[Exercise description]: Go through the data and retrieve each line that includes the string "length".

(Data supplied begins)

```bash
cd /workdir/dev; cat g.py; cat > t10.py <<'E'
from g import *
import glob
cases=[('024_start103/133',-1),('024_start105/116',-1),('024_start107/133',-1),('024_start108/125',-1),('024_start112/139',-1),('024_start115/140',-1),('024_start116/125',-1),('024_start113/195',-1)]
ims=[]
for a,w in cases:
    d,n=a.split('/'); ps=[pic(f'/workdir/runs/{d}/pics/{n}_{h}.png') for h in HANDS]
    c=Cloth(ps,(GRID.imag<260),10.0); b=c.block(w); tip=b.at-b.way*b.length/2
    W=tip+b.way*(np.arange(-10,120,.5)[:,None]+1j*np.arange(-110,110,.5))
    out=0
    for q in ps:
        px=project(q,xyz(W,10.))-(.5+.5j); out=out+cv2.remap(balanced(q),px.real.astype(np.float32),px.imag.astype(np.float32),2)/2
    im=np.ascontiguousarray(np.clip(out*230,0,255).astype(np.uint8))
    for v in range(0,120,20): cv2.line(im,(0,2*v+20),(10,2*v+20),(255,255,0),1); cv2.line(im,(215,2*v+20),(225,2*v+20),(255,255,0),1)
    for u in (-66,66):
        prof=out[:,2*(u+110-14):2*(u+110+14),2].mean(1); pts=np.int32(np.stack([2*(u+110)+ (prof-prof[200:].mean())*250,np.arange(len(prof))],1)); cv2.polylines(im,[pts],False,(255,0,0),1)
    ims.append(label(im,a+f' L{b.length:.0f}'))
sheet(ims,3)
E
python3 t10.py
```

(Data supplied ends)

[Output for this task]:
    c=Cloth(ps,(GRID.imag<260),10.0); b=c.block(w); tip=b.at-b.way*b.length/2
    ims.append(label(im,a+f' L{b.length:.0f}'))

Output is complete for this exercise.